2023.01.16 【電子材料特集】大陽日酸 電子材料ガスの安定供給図る ジボランガス製造能力を増強
高木 常務
日本酸素ホールディングスグループの日本事業会社である大陽日酸は、半導体製造工程などで不可欠な電子材料ガスを供給する大手メーカー。多様なニーズに対応した電子材料ガスをそろえ、国内4カ所の生産拠点体制で高品質な製品を安定供給する。最先端の顧客向けでは、R&D部門との連携により新しい材料の開発・提案を継続的に進めている。
高木正治常務執行役員電子機材ユニット長は電子材料ガス事業の動向について「2022年に入りディスプレー向けなどが調整しているが、自動車関係は注残も多く22年度上期は高稼働が継続した。今後はメモリー向けがデータセンター投資抑制の影響を受ける可能性がある。地政学リスクによる粗原料調達への影響なども懸念している」とするが、今後の市場見通しについて「デジタル化の進展でエレクトロニクス市場は緩やかな回復を予想する。若干の設備投資後ズレなどはあっても、大きな流れとして今後も需要は伸長していく」(同)と説明する。

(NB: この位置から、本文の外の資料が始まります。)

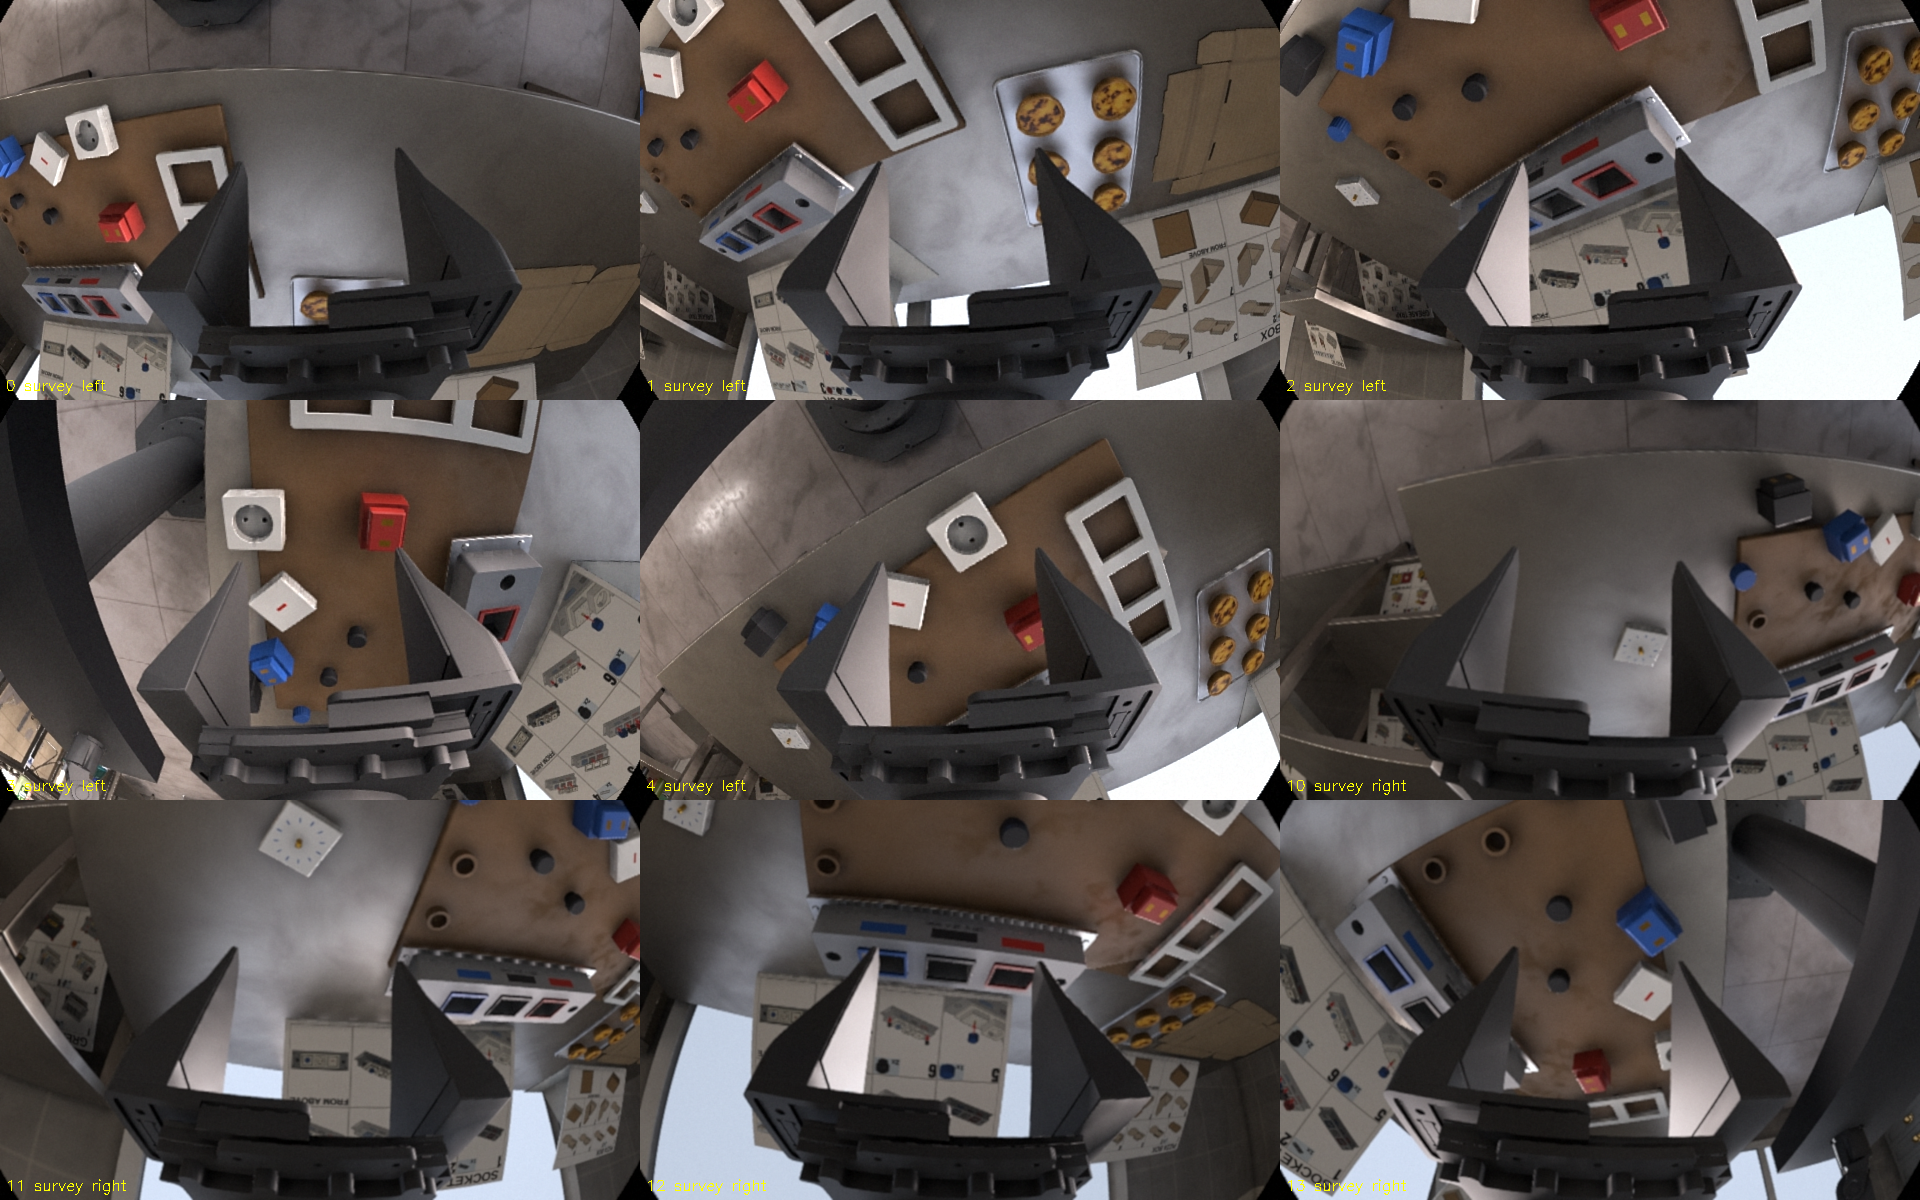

同社の電子材料ガス事業では、グループ会社の大陽日酸JFPが国内4工場を展開。高品質のガスを安定供給できる体制を整備し、高い評価を得ている。さらに、海外製品を輸入し、品質確認を行いながら国内ユーザーの要求仕様に合わせたカスタマイズ供給などにも力を入れている。
日本酸素ホールディングスは、日本、韓国、中国でジボランガス製造能力を23年末までに順次増強中で、24年以降には生産能力が2倍になる見込み。これにより半導体メーカーの需要増に応え、グローバルサプライチェーン強化を図る。
またJFEスチールと合弁で運営するJFEサンソセンター福山工場にレアガスのクリプトン・キセノン製造装置を新設することを決定し、24年4月の稼働を予定する。さらに、熊本地区を中心とした半導体関連投資活発化に対応するため、熊本県菊陽町に新たな物流拠点を新設した。
23年度の展開について、「エレクトロニクス市場への期待は高い。今後もモノづくりに真剣に取り組み、開発リソースも積極投入する。顧客の需要を見極め、素早い行動をとることで顧客に貢献していく」(同)とする。